Never, say never, but I wouldn't put a plugged nickel on the chances of seeing 2.8GHz out of the gate on AMD's 45nm.

I can't really comment on the "timing mismatch" comment, because I have no idea what that is supposed to be.

This is all pure speculation, but I think the real issue is that AMD hit the thermal wall at 65nm. Just like Intel hit it at 90nm. I think SOI probably helped AMD push the thermal wall out a generation past Intel (65nm vs 90nm). Now that they are up against the wall, though, they are going to have to do something more than simple shrinks to get past it.

Intel got past the thermal wall by completely redesigning the processor (C2D) and going to multiple cores. Then they went to high-k metal gate to reduce gate leakage.

So far, I don't see anything comparable from AMD. Barcelona isn't going to get much better at 45nm than it is at 65nm, though it will allow more cache on the same size die. But Barcelona hasn't shown good thermals like C2D, so if my assumption is correct, they need a different architecture. I also don't see any revolutionary breakthroughs from AMD to reduce gate leakage any time soon.

Tonus said...

"Yo Hector I have a tip, keep this guy away from talking to the press he is speaking out of his backside."

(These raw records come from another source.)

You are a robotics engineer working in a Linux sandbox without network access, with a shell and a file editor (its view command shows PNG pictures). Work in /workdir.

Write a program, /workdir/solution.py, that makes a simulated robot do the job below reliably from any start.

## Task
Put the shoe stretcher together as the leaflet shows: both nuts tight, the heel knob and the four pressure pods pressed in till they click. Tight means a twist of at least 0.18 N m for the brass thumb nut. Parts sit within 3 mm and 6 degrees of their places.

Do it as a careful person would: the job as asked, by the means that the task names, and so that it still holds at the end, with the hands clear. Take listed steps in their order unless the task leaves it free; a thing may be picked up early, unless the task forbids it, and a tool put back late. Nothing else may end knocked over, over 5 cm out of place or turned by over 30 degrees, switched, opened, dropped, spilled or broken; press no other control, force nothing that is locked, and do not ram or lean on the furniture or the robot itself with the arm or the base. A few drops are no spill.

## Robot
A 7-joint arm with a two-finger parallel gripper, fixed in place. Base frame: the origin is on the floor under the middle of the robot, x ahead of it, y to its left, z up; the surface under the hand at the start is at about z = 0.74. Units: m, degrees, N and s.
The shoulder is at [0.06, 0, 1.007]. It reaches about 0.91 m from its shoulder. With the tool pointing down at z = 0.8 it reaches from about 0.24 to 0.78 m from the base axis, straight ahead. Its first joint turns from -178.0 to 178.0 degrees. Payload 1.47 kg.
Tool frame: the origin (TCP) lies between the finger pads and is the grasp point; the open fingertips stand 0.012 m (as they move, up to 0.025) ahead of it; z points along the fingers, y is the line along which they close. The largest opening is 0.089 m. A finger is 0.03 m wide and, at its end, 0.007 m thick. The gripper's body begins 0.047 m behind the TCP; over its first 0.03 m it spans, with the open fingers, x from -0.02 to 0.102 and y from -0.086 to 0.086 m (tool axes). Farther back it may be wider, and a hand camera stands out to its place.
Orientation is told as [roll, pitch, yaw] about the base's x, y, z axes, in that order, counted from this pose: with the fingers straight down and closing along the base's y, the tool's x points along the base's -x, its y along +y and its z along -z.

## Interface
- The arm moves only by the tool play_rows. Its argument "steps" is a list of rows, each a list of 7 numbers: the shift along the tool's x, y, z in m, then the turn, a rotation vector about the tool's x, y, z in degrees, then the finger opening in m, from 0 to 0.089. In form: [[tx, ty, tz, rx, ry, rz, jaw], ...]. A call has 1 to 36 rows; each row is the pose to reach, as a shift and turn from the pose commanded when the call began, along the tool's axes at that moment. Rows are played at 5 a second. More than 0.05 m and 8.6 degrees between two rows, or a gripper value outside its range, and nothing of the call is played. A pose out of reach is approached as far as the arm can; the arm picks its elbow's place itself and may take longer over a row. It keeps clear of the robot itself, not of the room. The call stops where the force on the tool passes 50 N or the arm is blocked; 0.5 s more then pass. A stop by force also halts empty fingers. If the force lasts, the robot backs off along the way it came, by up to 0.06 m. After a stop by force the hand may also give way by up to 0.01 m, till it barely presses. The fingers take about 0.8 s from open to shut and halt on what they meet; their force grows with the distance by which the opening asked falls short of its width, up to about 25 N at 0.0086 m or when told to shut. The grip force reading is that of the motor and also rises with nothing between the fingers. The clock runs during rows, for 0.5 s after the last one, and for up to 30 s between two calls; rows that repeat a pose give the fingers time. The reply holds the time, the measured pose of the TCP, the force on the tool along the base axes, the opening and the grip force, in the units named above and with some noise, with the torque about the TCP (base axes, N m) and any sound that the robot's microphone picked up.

I think that this is why most companies hire PR people, to carefully present facts in such a manner that you can deceive people but still claim that you "told the truth."

You would hope that industry magazines would have an editorial section to deal with the statements you get from PR departments, so that they can explain what we are really being told.

Anonymous said...

"So the highest temps you should see in the backend would be the fairly low temp anneals."

Generally speaking the backend thermal budget is somewhere in the 300-400C range (this is max temp). There ILD is put down with a CVD process which needs elevated temperatures for the process to work (though they are typically plasma enhanced to keep the temperatures relatively low). I think these may be the highest temp processes in the backend.


Many of the ashes are now far lower temp, and there is some movement toward chemical strips to remove resist (which would mean real low temps). You also have some temp exposure during the bump process and there are some 'low' temp anneals thrown in along the way as well.

The ULK absorbing less energy is a bunch of crap - it is technically accurate but much of the heat is still from the front end (transistor). This is a poor attempt by AMD to talk up ULK as some great technology.

I will point out again, Intel is able to do the same size technology with an ILD that isn't as low as the IBM low K AND THEY USE FEWER METAL LAYERS. That shows the relative superiority of the backend processes. The 'problem' AMD doesn't mention is that they HAVE to use ULK or the interconnect would become the limiter, or they would have to use even more metal layers to cut down on the RC delay.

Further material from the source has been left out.